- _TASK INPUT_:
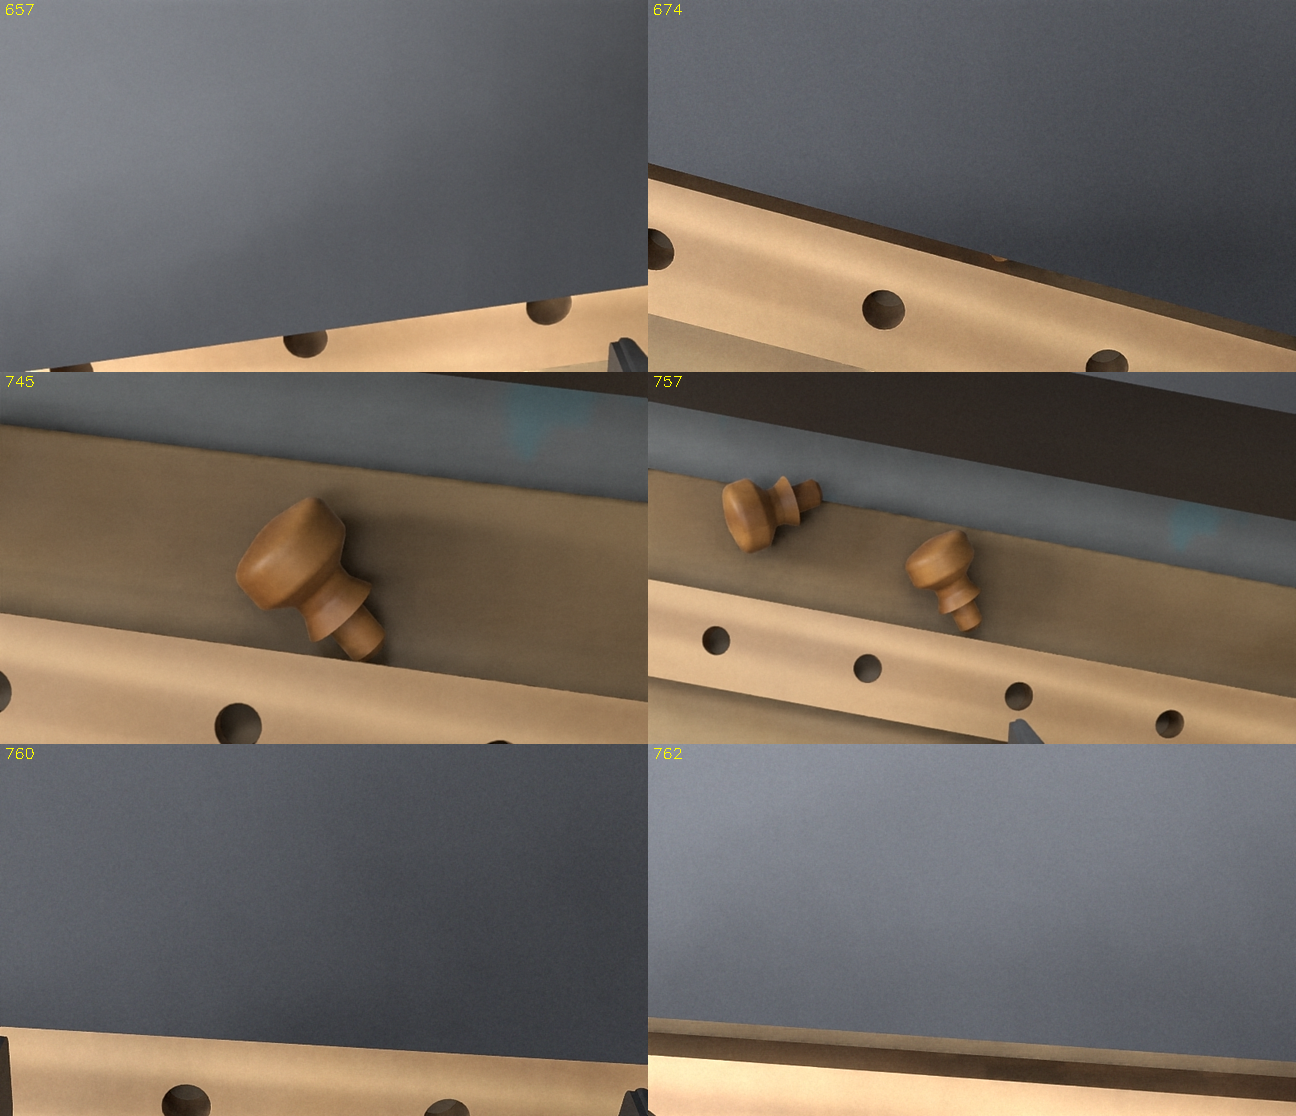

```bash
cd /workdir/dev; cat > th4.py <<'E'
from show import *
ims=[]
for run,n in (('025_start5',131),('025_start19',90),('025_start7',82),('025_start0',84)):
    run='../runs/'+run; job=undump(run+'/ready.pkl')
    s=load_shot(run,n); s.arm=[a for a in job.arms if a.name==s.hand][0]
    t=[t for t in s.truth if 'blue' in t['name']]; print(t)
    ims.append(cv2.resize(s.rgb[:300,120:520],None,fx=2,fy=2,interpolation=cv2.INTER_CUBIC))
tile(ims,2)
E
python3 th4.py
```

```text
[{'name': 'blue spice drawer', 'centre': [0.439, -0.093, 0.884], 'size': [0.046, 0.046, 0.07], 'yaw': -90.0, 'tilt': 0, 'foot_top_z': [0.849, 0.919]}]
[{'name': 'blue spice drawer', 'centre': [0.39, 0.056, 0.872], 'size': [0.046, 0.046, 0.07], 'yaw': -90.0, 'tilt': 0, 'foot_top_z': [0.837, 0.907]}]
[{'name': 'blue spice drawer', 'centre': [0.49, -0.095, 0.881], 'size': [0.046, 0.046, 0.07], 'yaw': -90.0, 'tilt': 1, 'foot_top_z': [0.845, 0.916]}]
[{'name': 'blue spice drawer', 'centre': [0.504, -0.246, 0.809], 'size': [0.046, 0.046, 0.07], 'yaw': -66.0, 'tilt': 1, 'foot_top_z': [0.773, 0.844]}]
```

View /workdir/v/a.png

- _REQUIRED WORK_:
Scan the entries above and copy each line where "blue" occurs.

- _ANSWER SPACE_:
    t=[t for t in s.truth if 'blue' in t['name']]; print(t)
[{'name': 'blue spice drawer', 'centre': [0.439, -0.093, 0.884], 'size': [0.046, 0.046, 0.07], 'yaw': -90.0, 'tilt': 0, 'foot_top_z': [0.849, 0.919]}]
[{'name': 'blue spice drawer', 'centre': [0.39, 0.056, 0.872], 'size': [0.046, 0.046, 0.07], 'yaw': -90.0, 'tilt': 0, 'foot_top_z': [0.837, 0.907]}]
[{'name': 'blue spice drawer', 'centre': [0.49, -0.095, 0.881], 'size': [0.046, 0.046, 0.07], 'yaw': -90.0, 'tilt': 1, 'foot_top_z': [0.845, 0.916]}]
[{'name': 'blue spice drawer', 'centre': [0.504, -0.246, 0.809], 'size': [0.046, 0.046, 0.07], 'yaw': -66.0, 'tilt': 1, 'foot_top_z': [0.773, 0.844]}]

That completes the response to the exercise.